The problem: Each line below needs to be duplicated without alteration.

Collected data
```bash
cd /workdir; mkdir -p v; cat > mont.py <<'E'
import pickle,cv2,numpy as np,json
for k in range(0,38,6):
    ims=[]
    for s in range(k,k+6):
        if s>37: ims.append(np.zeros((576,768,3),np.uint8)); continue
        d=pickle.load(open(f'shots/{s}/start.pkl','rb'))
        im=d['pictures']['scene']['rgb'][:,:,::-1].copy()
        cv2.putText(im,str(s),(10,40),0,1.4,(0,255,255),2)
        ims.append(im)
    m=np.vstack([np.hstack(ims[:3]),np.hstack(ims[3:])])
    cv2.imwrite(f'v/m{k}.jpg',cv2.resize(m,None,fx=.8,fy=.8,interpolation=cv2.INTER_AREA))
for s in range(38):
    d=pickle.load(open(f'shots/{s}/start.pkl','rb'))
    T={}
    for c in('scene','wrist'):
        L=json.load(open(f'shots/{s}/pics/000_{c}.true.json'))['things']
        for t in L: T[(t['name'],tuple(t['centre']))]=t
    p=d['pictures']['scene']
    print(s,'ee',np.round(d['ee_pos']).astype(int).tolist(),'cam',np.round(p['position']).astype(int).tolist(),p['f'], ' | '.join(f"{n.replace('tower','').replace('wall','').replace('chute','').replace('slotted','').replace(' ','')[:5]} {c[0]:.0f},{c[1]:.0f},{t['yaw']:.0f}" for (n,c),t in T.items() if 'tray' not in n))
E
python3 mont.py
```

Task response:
```bash
cd /workdir; mkdir -p v; cat > mont.py <<'E'
import pickle,cv2,numpy as np,json
for k in range(0,38,6):
    ims=[]
    for s in range(k,k+6):
        if s>37: ims.append(np.zeros((576,768,3),np.uint8)); continue
        d=pickle.load(open(f'shots/{s}/start.pkl','rb'))
        im=d['pictures']['scene']['rgb'][:,:,::-1].copy()
        cv2.putText(im,str(s),(10,40),0,1.4,(0,255,255),2)
        ims.append(im)
    m=np.vstack([np.hstack(ims[:3]),np.hstack(ims[3:])])
    cv2.imwrite(f'v/m{k}.jpg',cv2.resize(m,None,fx=.8,fy=.8,interpolation=cv2.INTER_AREA))
for s in range(38):
    d=pickle.load(open(f'shots/{s}/start.pkl','rb'))
    T={}
    for c in('scene','wrist'):
        L=json.load(open(f'shots/{s}/pics/000_{c}.true.json'))['things']
        for t in L: T[(t['name'],tuple(t['centre']))]=t
    p=d['pictures']['scene']
    print(s,'ee',np.round(d['ee_pos']).astype(int).tolist(),'cam',np.round(p['position']).astype(int).tolist(),p['f'], ' | '.join(f"{n.replace('tower','').replace('wall','').replace('chute','').replace('slotted','').replace(' ','')[:5]} {c[0]:.0f},{c[1]:.0f},{t['yaw']:.0f}" for (n,c),t in T.items() if 'tray' not in n))
E
python3 mont.py
```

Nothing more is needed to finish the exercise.